Forum Discussion
Extract a subset of data from one sheet and copy to another sheet
May I make an alternative suggestion for meeting your need.
First let me ask a question, though. I looked at your sample file, and see nothing there that indicates that a person IS someone who has committed to nominate you. Do you have such a column? If not, add one. Call it say, "Nominator" or something to that effect. And keep it up=to-date, with "Y" entered into the column to indicate "Yes, a supporter." Then add another column--"LetterSent" or something to that effect. Fill this with a "Y" after you've sent a letter to them.
Then, keeping the single database, use Word's MailMerge function--where you can access this Excel file as your source--with those two fields to indicate "Nominator" and "LetterSent" used to filter which letters to send today:
- with the former always "Y"--which sifts out those who haven't pledged to nominate;
- and the latter set to include only those who are blank--
Use Mail Merge to print the personalized letter, to print address labels (Word will even do the sexy bar code for the zip code)... if you really get fancy, you can add conditional paragraphs thanking those who've donated, but leaving the paragraph out of those who support but haven't contributed....

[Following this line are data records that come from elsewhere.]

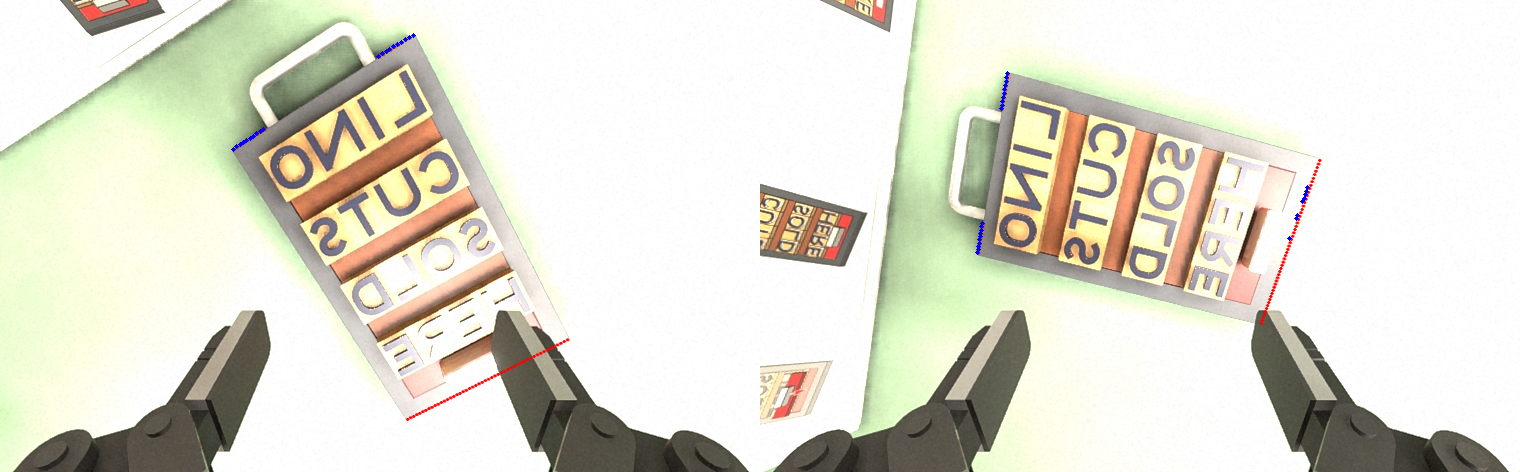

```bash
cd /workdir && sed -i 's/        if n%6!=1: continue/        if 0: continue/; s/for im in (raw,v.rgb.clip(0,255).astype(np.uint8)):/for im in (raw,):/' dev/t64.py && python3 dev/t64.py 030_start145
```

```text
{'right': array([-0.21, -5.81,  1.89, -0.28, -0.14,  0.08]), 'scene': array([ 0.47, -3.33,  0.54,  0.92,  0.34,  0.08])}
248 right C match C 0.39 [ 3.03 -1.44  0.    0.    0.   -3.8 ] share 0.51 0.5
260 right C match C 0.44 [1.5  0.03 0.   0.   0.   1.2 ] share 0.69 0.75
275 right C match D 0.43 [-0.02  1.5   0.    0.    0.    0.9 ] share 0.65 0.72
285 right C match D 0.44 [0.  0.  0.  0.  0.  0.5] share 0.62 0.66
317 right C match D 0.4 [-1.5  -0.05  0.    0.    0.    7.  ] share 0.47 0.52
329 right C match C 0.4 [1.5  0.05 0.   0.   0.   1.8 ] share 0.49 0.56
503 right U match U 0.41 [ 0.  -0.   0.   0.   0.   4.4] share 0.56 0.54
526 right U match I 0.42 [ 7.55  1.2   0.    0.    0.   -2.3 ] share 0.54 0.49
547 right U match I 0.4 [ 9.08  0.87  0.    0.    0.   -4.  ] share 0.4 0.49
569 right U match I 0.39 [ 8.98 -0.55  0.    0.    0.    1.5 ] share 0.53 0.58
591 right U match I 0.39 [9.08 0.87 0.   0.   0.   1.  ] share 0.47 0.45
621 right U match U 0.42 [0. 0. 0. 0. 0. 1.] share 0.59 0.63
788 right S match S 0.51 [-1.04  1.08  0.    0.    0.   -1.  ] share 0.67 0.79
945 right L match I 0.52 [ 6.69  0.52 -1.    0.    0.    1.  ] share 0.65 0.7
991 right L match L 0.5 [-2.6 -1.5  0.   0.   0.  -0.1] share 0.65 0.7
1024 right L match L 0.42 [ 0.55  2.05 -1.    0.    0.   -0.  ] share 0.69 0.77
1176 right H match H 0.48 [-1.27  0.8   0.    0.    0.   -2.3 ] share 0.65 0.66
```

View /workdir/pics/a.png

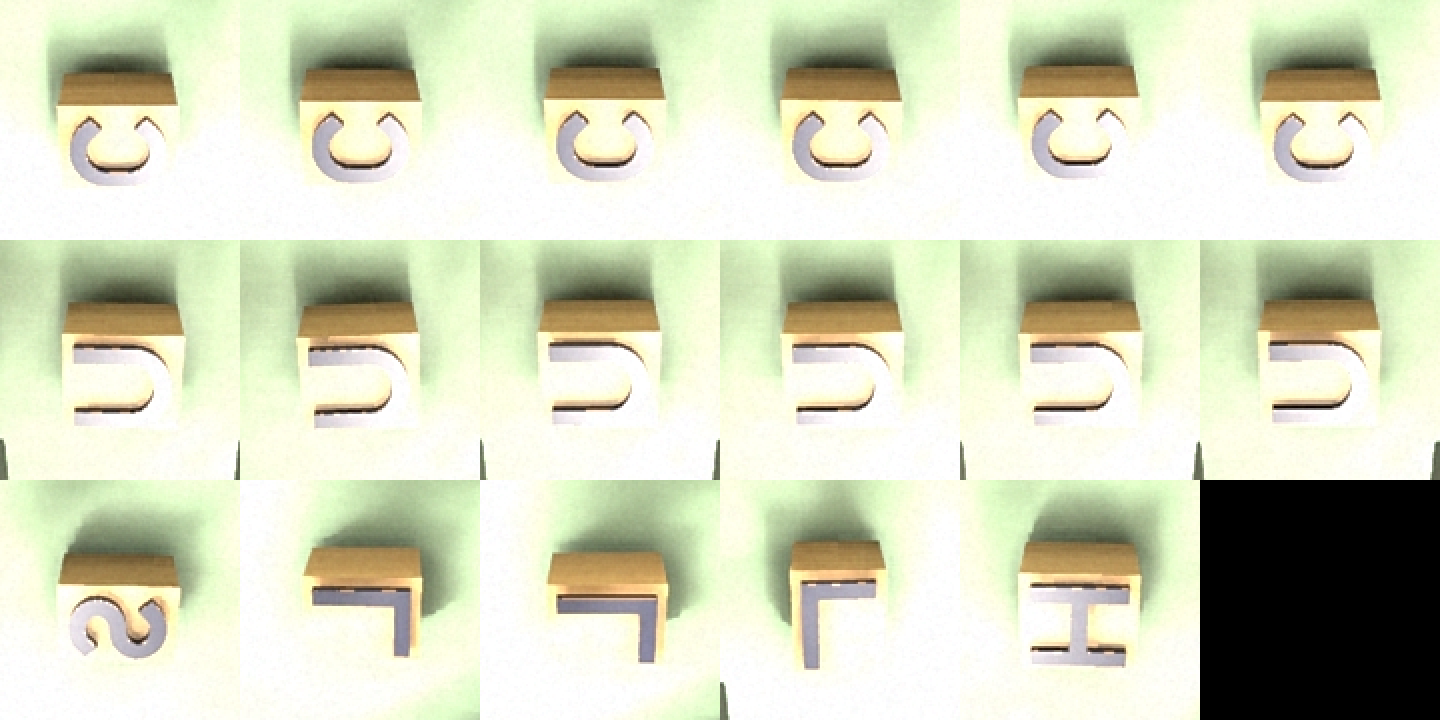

After you've sent the letter to the 25 new names, you update their records (filtering your Excel database as above) and change the "LetterSent" field to "Y". Easily done in mass, by entering it once and copy....paste down the rest.
That way if somebody changes their mind, decides not to nominate, or whatever, you make a single change in the sole database and you're up-to-date.
Principle: It's always better, from a data integrity point of view, to have a single database. Update fields in that to indicate status. Update addresses in one place. Update marital status (if that's part of your data) in one place. Don't make copies or extracts. You will run into problems with data getting out of sync.
MailMerge can be tricky the first time or two, but you (or your staff) will quickly get the hang of it. And your database will thank you.